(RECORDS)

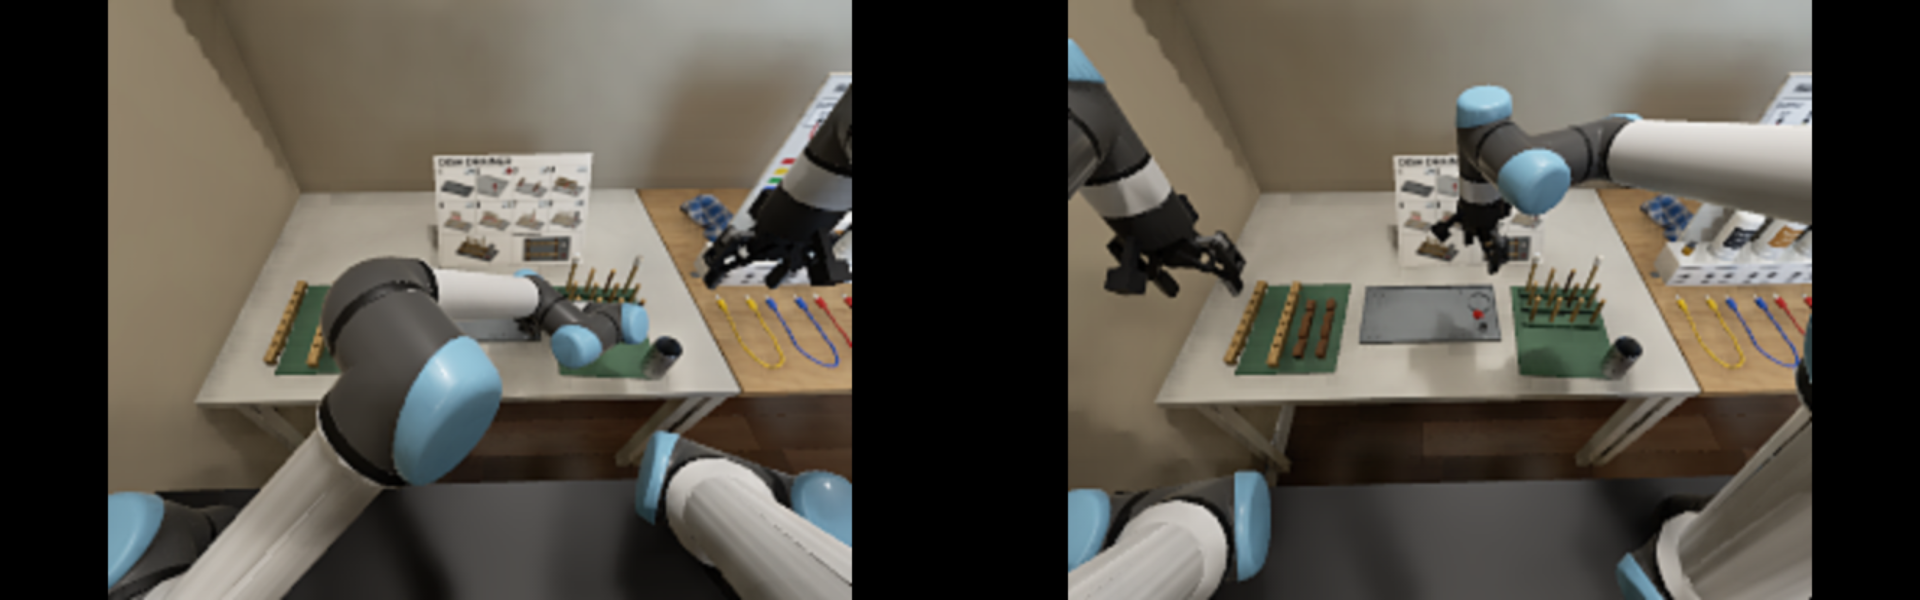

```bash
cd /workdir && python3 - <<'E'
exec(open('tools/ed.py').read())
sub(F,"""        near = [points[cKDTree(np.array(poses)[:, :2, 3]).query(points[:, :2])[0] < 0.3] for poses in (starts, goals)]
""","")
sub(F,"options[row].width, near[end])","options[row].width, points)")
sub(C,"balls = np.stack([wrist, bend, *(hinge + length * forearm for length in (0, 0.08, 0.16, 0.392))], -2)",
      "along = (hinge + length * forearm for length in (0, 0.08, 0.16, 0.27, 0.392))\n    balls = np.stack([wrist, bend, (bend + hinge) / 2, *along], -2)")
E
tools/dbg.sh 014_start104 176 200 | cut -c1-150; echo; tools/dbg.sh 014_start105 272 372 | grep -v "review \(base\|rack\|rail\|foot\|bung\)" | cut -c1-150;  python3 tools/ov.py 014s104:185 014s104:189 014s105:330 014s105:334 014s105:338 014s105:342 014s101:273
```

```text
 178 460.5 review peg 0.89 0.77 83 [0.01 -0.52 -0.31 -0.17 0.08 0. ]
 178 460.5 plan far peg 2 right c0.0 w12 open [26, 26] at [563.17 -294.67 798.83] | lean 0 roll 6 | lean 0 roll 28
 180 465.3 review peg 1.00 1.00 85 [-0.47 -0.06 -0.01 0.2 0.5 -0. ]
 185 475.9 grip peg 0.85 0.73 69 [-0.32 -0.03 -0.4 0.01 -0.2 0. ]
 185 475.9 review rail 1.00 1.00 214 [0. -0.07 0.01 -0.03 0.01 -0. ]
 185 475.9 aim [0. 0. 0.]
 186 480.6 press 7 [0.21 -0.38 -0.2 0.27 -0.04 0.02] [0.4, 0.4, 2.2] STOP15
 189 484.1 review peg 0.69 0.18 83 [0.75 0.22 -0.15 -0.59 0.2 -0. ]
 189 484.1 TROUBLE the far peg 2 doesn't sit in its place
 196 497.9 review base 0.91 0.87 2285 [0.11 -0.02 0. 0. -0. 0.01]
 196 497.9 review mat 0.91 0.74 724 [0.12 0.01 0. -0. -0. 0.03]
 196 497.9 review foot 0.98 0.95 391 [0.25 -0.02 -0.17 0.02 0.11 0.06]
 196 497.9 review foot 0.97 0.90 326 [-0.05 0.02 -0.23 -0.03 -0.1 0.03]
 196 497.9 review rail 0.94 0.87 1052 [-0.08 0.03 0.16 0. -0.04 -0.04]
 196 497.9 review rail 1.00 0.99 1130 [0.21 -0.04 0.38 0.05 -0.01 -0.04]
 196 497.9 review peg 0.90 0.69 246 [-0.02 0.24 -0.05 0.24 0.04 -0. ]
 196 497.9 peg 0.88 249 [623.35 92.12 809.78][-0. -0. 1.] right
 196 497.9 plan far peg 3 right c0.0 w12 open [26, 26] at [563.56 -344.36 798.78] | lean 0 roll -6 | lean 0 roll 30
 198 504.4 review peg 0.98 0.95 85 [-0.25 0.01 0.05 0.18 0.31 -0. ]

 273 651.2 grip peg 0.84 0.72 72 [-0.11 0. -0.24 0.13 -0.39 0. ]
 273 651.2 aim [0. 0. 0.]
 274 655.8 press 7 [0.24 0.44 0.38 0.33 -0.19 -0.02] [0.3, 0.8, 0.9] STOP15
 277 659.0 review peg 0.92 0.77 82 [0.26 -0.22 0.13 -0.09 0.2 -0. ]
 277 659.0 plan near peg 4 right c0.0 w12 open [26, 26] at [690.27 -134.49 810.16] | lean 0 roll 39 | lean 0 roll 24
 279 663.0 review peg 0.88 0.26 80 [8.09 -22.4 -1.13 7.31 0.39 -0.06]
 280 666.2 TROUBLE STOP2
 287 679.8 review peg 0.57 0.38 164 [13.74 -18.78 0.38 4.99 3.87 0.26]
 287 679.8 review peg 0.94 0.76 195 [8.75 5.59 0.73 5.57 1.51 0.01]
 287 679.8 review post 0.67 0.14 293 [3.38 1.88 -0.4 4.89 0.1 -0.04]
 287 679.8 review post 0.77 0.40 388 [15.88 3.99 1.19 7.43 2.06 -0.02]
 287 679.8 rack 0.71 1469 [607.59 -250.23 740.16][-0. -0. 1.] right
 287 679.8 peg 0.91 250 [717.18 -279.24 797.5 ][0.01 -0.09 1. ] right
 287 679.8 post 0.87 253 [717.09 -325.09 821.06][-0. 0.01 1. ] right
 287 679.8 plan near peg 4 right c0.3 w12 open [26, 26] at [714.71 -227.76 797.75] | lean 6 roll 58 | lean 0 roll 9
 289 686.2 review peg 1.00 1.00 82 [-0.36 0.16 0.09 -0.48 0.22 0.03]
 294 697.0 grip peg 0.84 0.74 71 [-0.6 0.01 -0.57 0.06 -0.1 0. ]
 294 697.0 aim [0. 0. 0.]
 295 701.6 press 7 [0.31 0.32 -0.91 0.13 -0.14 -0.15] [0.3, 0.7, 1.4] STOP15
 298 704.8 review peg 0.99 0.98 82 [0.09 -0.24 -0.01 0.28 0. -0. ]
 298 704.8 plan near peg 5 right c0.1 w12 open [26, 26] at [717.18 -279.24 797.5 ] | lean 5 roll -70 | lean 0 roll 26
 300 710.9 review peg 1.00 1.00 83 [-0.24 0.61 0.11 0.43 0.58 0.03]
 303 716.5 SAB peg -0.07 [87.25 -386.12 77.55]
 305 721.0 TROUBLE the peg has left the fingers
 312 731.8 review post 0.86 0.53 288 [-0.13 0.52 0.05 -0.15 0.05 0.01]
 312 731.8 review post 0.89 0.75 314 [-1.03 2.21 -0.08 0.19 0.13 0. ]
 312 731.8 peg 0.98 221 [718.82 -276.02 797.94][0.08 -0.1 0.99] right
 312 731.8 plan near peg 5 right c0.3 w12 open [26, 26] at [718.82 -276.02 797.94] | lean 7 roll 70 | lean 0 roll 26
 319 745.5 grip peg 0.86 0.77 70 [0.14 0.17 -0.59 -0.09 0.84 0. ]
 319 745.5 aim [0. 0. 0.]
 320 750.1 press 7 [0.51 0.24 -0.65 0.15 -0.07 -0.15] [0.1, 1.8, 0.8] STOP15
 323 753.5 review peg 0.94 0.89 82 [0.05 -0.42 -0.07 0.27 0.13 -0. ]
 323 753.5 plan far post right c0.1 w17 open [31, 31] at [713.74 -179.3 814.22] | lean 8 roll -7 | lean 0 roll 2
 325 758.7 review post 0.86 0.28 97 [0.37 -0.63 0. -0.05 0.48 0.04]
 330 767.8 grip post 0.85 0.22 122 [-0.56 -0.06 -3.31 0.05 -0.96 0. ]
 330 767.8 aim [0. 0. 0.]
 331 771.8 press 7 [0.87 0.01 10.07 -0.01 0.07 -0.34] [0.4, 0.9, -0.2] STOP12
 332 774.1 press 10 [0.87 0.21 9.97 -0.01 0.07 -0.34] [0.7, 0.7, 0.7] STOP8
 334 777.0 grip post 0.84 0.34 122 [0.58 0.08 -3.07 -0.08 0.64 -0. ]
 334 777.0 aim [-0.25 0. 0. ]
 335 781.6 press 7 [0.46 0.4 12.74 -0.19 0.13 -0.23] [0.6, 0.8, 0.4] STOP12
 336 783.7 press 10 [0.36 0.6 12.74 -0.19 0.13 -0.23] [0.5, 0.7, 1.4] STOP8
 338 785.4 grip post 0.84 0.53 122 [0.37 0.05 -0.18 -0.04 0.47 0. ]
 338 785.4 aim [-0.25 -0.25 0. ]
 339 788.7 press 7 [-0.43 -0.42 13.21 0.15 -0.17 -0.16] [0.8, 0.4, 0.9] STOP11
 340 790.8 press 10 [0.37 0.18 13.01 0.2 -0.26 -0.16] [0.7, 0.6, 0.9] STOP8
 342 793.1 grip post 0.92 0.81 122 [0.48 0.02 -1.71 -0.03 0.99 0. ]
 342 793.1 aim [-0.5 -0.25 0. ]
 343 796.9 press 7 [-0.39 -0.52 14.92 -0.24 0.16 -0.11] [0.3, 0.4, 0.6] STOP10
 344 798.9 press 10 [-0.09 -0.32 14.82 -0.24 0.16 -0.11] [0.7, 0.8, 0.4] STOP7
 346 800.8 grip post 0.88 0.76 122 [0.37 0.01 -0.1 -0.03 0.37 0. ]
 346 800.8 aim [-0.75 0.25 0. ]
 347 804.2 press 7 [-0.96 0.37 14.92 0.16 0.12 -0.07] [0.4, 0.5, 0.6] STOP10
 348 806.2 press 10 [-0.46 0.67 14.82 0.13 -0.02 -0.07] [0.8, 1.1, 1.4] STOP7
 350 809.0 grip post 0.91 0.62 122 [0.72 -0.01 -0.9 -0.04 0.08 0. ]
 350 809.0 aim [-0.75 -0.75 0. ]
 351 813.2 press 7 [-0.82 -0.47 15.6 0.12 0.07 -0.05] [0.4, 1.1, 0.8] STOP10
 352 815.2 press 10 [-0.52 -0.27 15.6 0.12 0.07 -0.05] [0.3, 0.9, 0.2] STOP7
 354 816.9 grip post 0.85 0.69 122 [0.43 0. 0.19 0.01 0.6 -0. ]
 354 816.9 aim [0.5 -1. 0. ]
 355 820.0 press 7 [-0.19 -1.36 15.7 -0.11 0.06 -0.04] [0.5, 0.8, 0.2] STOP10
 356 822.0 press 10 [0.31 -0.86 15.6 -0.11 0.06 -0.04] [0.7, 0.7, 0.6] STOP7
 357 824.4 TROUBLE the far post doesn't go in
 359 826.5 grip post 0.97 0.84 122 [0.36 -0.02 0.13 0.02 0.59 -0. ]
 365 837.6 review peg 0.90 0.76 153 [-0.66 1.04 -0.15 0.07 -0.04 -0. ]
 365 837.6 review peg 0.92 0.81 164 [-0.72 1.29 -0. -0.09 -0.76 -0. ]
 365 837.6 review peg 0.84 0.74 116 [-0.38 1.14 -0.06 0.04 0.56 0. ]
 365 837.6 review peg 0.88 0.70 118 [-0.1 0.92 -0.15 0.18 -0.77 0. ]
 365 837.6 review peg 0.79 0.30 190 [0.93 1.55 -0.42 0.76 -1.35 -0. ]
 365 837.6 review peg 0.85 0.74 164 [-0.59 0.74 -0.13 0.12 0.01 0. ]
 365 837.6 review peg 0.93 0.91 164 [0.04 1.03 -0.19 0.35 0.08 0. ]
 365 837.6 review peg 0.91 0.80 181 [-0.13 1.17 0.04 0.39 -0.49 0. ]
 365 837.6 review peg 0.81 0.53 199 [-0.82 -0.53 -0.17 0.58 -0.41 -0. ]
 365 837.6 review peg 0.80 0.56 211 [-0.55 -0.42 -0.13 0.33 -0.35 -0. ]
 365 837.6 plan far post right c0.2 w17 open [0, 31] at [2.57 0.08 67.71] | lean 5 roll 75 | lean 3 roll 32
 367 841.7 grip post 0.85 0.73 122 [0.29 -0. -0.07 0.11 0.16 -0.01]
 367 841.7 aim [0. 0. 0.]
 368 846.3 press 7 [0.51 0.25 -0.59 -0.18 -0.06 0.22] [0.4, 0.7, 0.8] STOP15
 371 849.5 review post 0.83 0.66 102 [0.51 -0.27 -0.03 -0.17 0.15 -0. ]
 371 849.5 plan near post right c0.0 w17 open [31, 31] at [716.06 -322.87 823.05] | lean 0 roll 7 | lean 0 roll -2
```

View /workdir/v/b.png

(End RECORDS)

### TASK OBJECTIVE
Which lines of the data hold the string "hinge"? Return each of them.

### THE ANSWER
sub(C,"balls = np.stack([wrist, bend, *(hinge + length * forearm for length in (0, 0.08, 0.16, 0.392))], -2)",
      "along = (hinge + length * forearm for length in (0, 0.08, 0.16, 0.27, 0.392))\n    balls = np.stack([wrist, bend, (bend + hinge) / 2, *along], -2)")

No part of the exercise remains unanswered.